Here's the change, add roughly chopped cabbage, mushrooms and garlic to the meat mixture, stir to combine.


As the cabbage starts to wilt add the uncooked rice, diced tomatoes, tomato sauce and hot sauce.  Stir until mixed well.  I added a can of water to the mixture to make sure the rice had enough moisture to absorb.


Pour mixture into your favorite baking dish and bake for 30 to 45 minutes at 350 degrees When rice is tender the dish is done.


Ingredients

1 lbs ground beef, you could also use a mixture of pork and beef
1 medium onion coarsely chopped
1/2 half green, yellow or red bell pepper coarsely chopped
2 large cloves garlic finally minced
1 cup chopped button mushrooms
salt and pepper to taste
1/2 head cabbage chopped
1 can (15 oz) tomato sauce (I used pre seasoned w/basil, garlic and oregano)
1 can (15 oz.) diced tomatoes
1 can water
1 cup instant whole grain brown rice
Hot sauce to taste, I used 1-1/2 teaspoons.

Pre heat oven to 350 degrees

Crumble and Brown Hamburger, remove hamburger from skilled add onions and mushrooms. Brown onions and add mushrooms continue to cook until mushrooms release their juices.  Add hamburger back to pan and mix.  Add remaining ingredients stir until well combined.  Pour into your favorite baking dish (large) cover and bake for 30-45 minutes until rice is done.  Top with fresh parsley and a sprinkle of Parmesan cheese blend. 
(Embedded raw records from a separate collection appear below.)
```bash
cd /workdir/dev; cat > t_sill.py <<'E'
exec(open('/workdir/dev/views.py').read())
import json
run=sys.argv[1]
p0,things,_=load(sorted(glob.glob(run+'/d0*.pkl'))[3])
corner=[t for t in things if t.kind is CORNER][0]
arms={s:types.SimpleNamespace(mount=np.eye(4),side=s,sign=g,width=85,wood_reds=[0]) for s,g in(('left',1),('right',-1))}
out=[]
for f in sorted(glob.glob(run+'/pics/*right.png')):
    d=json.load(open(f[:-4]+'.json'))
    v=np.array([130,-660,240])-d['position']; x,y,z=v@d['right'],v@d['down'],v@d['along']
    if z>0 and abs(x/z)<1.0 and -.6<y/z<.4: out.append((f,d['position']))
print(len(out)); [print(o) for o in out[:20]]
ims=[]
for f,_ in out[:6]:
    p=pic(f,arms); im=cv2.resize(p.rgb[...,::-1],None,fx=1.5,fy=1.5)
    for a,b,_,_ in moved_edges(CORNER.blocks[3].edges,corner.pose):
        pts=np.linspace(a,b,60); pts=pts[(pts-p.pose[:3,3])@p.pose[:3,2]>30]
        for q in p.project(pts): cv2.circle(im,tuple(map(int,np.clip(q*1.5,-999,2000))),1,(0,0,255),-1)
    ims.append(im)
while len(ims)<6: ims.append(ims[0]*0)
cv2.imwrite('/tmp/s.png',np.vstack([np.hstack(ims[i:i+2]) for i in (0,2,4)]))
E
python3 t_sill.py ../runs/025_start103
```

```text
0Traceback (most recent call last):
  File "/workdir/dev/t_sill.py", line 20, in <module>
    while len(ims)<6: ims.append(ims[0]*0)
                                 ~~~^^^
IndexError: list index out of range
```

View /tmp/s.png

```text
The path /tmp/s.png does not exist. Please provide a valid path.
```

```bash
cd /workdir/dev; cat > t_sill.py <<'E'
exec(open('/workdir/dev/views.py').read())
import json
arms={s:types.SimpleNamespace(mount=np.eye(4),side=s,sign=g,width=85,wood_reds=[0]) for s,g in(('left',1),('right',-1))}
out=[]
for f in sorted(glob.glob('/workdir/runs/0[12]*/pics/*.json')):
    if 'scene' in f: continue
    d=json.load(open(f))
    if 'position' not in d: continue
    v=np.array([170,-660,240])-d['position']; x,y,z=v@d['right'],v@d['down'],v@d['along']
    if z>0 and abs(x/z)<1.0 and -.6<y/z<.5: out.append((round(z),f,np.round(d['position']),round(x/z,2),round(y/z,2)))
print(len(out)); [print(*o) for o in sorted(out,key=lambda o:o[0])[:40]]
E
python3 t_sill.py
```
Wednesday, October 15, 2014

HELLMAN'S PARMESAN CRUSTED CHICKEN

Okay I fell for a TV commercial... Hellmann's has been advertising this recipe on the Tube for a while now.  It's finally cool enough to fire up the old oven and give it a try.  After seeing the ingredients, it looked a little dull. The addition of our favorite Blackened Seasoning gave it just enough favor.  I served with cubed fried sweet potatoes.  The meat came out as juicy as Hellmann's promised.


INGREDIENTS
1/2 cup Hellmann's® or Best Foods® Real Mayonnaise
1/4 cup grated Parmesan cheese
4 boneless, skinless chicken breast halves
4 tsp. Italian seasoned dry bread crumbs (I used Panko Crumbs)
Blackened Seasoning to taste

DIRECTIONS
First lightly dust chicken with Blackened Seasoning and return to refrigerator for at least an hour.

Preheat oven to 425°.

Combine Hellmann's® or Best Foods® Real Mayonnaise with cheese in medium bowl. 

Arrange chicken on baking sheet. 

Evenly top with Mayonnaise mixture, then sprinkle with bread crumbs and a little more of the Blackened Seasoning.

Bake until chicken is thoroughly cooked, about 20 minutes.